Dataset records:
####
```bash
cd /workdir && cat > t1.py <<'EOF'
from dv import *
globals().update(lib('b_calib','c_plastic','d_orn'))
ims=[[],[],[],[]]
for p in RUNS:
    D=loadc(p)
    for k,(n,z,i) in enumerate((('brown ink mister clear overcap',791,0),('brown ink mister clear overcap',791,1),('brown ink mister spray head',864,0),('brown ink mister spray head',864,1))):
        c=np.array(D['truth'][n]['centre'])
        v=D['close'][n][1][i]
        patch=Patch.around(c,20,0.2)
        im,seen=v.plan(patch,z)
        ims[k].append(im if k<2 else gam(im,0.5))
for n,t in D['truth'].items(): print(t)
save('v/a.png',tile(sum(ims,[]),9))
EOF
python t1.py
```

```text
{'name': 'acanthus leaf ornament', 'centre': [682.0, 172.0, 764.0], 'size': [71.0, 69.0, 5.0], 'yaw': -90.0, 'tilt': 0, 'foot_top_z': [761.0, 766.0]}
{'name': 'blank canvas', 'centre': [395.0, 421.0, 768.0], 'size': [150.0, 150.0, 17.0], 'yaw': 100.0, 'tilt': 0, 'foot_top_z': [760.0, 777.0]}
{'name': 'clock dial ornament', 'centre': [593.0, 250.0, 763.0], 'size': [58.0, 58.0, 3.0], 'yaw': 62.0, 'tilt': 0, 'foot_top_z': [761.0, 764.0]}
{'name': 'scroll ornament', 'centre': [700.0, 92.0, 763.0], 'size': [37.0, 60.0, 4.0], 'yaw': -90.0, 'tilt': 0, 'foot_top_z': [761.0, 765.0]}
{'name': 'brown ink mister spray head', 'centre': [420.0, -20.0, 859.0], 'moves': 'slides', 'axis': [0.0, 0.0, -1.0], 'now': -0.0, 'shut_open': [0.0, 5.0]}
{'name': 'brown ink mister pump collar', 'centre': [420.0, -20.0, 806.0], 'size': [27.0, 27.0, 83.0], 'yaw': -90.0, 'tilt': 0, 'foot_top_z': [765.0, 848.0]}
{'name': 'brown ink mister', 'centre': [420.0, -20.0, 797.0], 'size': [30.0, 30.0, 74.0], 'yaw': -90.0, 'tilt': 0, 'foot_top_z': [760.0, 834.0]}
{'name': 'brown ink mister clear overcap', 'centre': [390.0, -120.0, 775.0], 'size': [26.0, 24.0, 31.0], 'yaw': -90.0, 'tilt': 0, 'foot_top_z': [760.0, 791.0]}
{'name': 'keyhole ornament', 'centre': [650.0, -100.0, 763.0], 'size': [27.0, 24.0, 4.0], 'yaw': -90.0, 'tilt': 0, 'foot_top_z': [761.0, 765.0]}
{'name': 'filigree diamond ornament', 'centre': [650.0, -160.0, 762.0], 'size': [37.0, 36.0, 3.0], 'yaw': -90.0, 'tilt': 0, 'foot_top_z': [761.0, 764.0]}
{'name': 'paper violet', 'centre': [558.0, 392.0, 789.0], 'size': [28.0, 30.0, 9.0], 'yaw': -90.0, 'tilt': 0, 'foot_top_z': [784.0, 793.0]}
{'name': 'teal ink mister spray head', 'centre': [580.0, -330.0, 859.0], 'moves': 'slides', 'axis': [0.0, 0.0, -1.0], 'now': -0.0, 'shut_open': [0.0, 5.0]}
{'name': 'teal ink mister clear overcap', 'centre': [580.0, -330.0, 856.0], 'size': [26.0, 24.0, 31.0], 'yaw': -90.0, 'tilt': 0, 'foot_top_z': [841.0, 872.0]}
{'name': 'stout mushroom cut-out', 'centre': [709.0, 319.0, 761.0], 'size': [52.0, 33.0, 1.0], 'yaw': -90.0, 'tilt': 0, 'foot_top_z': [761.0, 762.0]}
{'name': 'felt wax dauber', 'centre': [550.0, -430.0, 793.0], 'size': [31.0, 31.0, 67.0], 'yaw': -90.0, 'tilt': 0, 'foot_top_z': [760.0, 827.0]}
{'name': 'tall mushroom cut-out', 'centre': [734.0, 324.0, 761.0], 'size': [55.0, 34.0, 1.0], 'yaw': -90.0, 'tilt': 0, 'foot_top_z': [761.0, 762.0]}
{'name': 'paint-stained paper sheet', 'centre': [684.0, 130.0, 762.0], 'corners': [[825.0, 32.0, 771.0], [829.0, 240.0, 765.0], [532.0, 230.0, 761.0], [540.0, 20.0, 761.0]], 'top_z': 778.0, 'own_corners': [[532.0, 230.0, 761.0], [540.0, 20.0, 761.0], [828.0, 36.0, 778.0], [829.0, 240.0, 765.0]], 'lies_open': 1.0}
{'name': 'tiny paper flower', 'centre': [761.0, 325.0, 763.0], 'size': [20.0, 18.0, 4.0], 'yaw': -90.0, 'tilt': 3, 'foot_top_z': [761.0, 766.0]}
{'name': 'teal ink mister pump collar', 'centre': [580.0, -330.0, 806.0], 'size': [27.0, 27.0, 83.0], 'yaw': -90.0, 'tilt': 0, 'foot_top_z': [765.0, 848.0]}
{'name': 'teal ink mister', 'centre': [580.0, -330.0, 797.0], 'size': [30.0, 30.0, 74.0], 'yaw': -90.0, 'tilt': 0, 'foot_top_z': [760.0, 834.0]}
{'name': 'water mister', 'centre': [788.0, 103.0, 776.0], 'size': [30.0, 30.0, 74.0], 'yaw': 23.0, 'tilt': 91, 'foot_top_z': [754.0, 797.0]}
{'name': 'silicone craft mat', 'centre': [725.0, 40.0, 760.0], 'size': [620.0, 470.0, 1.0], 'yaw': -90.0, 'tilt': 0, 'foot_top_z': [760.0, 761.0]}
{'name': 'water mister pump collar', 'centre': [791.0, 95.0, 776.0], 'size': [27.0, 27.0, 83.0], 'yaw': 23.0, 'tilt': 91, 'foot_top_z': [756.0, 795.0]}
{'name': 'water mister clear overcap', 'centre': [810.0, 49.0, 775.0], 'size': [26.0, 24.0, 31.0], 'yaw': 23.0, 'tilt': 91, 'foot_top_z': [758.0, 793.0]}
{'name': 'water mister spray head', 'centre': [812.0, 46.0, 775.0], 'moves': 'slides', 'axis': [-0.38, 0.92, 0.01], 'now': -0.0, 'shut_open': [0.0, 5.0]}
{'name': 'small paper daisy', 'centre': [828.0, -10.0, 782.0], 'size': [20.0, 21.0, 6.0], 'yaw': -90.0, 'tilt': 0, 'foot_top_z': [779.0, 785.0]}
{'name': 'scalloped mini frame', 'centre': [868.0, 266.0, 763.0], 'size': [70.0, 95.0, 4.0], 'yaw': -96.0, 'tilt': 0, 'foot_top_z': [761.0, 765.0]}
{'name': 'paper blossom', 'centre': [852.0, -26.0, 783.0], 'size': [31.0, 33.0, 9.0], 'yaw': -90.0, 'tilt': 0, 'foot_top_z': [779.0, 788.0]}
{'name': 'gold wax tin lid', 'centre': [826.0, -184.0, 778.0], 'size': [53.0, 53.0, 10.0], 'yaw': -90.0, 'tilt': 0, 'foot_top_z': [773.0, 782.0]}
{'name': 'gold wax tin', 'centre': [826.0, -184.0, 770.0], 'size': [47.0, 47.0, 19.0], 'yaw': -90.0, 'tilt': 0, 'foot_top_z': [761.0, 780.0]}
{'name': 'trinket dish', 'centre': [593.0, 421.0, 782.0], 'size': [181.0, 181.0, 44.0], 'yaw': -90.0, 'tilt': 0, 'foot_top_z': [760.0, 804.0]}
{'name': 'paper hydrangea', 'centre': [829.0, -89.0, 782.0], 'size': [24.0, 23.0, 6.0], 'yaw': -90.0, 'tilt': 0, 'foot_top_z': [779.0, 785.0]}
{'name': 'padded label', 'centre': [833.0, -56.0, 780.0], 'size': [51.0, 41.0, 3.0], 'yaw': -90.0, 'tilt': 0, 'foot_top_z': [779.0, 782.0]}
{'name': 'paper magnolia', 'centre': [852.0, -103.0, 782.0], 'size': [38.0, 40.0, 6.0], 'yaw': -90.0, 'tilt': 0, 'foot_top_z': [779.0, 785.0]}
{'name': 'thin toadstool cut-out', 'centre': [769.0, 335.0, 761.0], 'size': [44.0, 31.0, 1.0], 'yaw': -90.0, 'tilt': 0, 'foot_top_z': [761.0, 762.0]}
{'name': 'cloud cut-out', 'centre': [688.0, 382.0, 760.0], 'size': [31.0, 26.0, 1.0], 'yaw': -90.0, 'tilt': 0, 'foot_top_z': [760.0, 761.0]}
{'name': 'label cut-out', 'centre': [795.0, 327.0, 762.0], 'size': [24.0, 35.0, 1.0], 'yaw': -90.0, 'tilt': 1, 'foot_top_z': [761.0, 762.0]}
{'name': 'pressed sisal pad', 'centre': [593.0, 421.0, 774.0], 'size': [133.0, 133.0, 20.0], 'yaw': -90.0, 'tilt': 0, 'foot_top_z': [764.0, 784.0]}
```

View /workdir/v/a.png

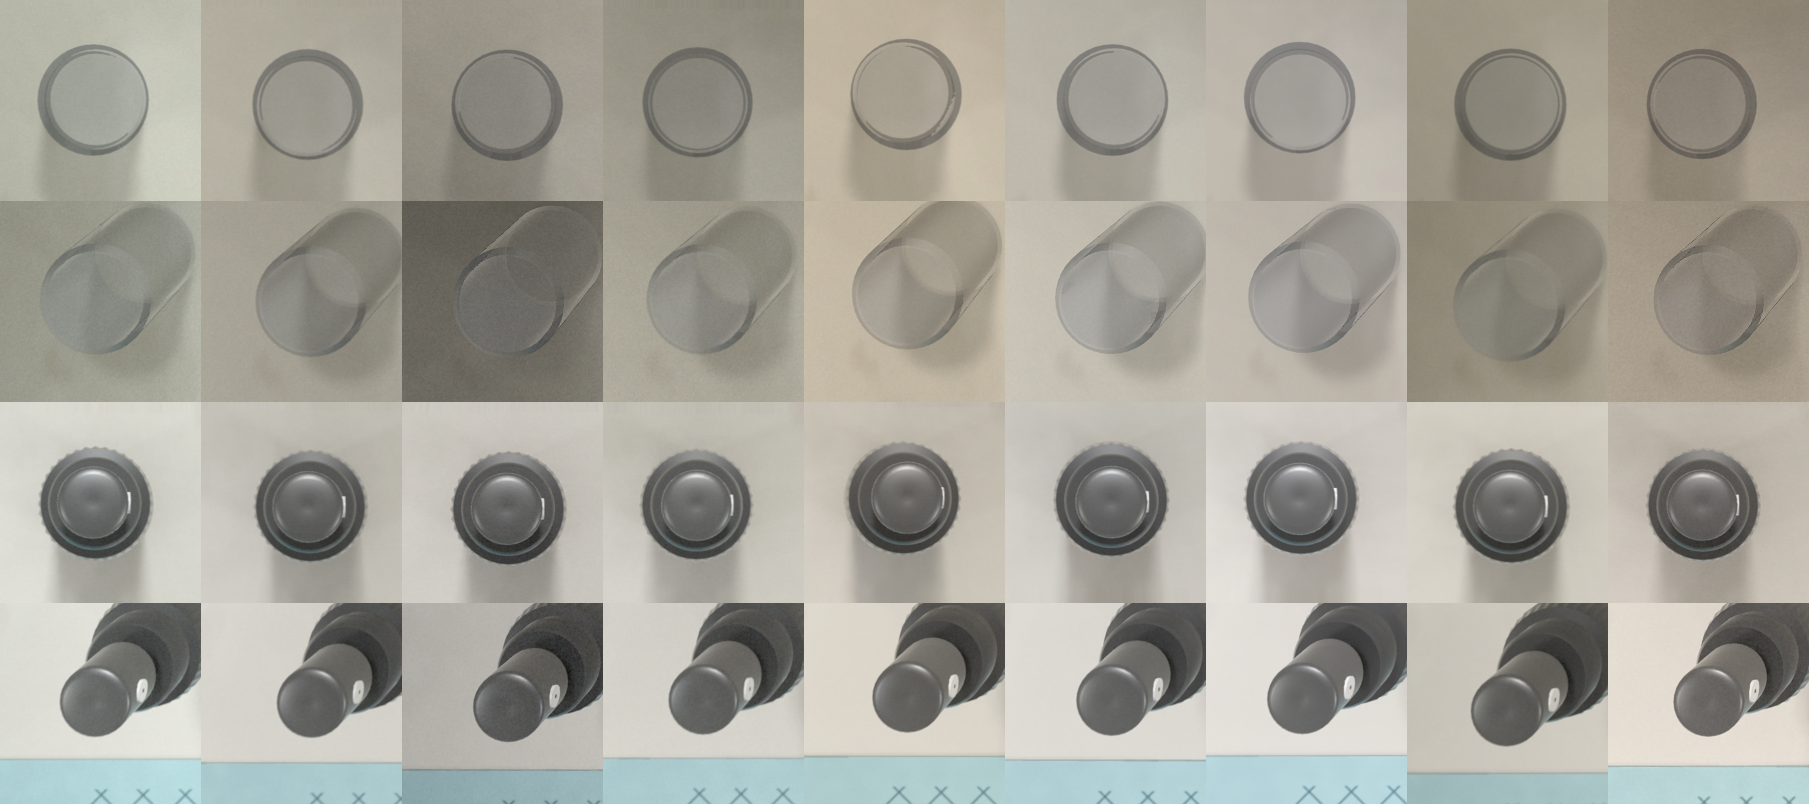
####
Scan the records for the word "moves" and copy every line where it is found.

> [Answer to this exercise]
{'name': 'brown ink mister spray head', 'centre': [420.0, -20.0, 859.0], 'moves': 'slides', 'axis': [0.0, 0.0, -1.0], 'now': -0.0, 'shut_open': [0.0, 5.0]}
{'name': 'teal ink mister spray head', 'centre': [580.0, -330.0, 859.0], 'moves': 'slides', 'axis': [0.0, 0.0, -1.0], 'now': -0.0, 'shut_open': [0.0, 5.0]}
{'name': 'water mister spray head', 'centre': [812.0, 46.0, 775.0], 'moves': 'slides', 'axis': [-0.38, 0.92, 0.01], 'now': -0.0, 'shut_open': [0.0, 5.0]}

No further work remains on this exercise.